-=Summary: Asshole-in-Chief out-assholes himself with Perry pick, reasons why the Perry pick make such a prickly pecker, fight on, Trouble Every Day, & A Crime to Remember=-
Rick Perry is Donald Trump's choice for energy secretary
Jeff Zeleny, Jim Acosta, and Theodore Schleifer from CNN
This may be the biggest dick move so far—nominating the guy who not only wanted to abolish the department he is now meant to run, but couldn't even remember the name of it during the debate. He also wanted to abolish the Department of Education—education!!!!! To explain why it's such a dick move, here's a companion piece for context:
Rick Perry's War on Science
Tim Murphy from Mother Jones
Ah, yes. Rick Perry. It would be easy to dismiss him as benignly stupid if he weren't potentially so very, very dangerous, as all True Believers! are. He thinks climate change is a hoax perpetuated by scientists who are lying to make money. 98% of climate scientists in the world are in on this, apparently. This is a common argument, and it's so ridiculous it's almost impossible to refute, which is one of the reasons it works so well. He thinks so little of the profession he attempts to scientify himself:
In his 2010 book, Fed Up!, he wrote that "we have been experiencing a cooling trend" and railed against Democrats who have embraced "so-called science" on climate change.Oh! Oh, Mr. Perry, sir, thank you so much! I thought years and years of the highest temperatures on record meant things were warming up! How silly of me! These are the people who stand in the street in the middle of winter and declare we're experiencing a "cooling trend" because we still have seasons. This expresses a complete and utter lack of both scientific understanding and the concept of context; that it is patterns and the accumulation of data that express "trends" and produce data. I'm guessing he prayed on it and God told him that numbers and facts and scientists are wicked tools of the devil not to be trusted. Ah, well.
But he gets worse:
As governor, Perry walked the walk. In 2011, my colleague Kate Sheppard (now with the Huffington Post) reported that Perry officials at the Texas Commission on Environmental Quality had censored references to climate change in an official state report.Yes, don't trust the scientists with the science, trust the politicians who know best. The same politicians who complain about government intrustion, and who are the first to scold anyone on opposing sides who dare to even comment on subjects outside of their professional expertise. No, science can be edited by political will because it is merely inconvenient. Pay no attention to the vested interests behind the curtain.
Time to Fight Like Hell
Clara Jeffrey from Mother Jones
I agree with everything in this, but nowhere is there a plea or entreaty or even a mention of running for local office. The GOP has redrawn districts to ensure both the safety of their seats and the diminishment of opposing voters by winning first local and then state elections. They've redrawn the electoral map of this country to drown out the majority (exhibit: Trump loses popular vote; Democrats win more votes for Senate but lose anyway, etc.).
Trouble Every Day (2002)
By Claire Denis, via AmazonPrime
I will write about this more in Retrospect, but it was interesting for me to watch this again with the layers of life I've had since first viewing. I link a review with hindsight as well.

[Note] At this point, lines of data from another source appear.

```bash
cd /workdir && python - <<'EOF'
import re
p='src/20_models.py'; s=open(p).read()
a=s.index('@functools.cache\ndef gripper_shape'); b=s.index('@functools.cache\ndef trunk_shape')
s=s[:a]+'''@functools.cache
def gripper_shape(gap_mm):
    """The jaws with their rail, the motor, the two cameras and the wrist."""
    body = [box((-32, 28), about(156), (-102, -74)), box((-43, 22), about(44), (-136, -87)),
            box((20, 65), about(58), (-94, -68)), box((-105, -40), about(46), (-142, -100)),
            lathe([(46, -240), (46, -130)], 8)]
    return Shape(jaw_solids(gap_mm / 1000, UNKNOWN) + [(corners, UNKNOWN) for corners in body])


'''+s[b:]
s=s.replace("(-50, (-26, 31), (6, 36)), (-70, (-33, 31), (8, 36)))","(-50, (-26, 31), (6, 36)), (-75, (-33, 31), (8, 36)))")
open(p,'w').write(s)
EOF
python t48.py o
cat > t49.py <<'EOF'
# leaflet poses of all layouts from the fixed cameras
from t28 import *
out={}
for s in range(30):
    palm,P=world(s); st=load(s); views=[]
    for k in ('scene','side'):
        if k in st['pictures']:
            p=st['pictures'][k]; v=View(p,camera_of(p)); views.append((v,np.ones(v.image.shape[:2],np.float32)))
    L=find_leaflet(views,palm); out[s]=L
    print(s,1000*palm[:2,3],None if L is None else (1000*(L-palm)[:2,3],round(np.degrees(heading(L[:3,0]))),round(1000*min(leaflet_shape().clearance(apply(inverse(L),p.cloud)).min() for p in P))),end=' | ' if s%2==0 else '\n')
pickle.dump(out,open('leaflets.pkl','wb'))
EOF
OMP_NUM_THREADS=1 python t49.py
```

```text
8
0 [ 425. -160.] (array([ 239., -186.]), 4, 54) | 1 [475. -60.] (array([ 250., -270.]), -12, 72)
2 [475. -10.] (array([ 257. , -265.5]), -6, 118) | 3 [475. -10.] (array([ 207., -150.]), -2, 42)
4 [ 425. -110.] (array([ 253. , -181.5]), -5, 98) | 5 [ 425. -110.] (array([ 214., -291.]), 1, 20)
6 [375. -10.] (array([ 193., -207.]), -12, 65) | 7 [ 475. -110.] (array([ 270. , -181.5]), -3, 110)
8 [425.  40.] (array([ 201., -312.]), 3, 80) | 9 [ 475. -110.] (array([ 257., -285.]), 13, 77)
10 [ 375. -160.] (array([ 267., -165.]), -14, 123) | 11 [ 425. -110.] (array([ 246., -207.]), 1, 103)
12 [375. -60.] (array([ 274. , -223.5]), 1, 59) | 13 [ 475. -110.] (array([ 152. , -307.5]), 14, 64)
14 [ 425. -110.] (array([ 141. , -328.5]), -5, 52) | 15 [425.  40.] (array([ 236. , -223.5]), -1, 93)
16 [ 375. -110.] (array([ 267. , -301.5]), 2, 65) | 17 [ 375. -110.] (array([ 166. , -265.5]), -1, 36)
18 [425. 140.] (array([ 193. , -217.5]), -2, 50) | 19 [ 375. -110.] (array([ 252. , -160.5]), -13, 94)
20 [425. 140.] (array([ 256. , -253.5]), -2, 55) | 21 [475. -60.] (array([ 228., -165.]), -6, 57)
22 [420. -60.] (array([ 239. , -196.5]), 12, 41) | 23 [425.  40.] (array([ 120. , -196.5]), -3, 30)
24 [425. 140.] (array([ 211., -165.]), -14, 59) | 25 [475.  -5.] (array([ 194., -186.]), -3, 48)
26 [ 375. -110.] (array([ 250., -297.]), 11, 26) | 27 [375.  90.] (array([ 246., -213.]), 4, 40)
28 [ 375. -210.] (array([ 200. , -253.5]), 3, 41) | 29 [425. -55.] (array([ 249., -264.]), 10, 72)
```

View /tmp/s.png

A Crime to Remember: "Luck Be e Lady"
via Investigation Discovery
The tale of numerous murders in the 50s apparently perpetrated by a single woman considered to be quite diabolical. I'm not contesting her guilt or advocating her innocence; I don't have all the facts and I won't make that judgment. I am contesting the treatment of this woman by the program, not just the cops at the time, as inherently suspicious because she defied social and sexual norms by seeing men for casual affairs, or for seeing more than one man at a time, or for seeing men without being married.
The reenactment of the first interview at the police station stresses her sexual liaisons since the death of her husband, and that was the crux of the information given, after which the detective is convinced of her guilt. There is other context, of course, and there is more to the interview, even in reenactment, but the actor portraying the detective seems most disturbed by the nonchalance with which she discusses her sex life, which gives the impression that this is the greatest signal of her guilt: her sin.
I know there is more to it, but the director/producers had to have noticed this, if not intended it. I become automatically suspicious when this attack is turned on women, as if who they sleep with has any bearing on whether they murdered someone or not. I know it did have an affect back then, and it still does today in some cases (sexual histories still being raised during rape trials, for instance, as if previous consent for a few were blanket consent for all), but they could at least comment on this so hysterical femi-nazis like me don't go off the deep end.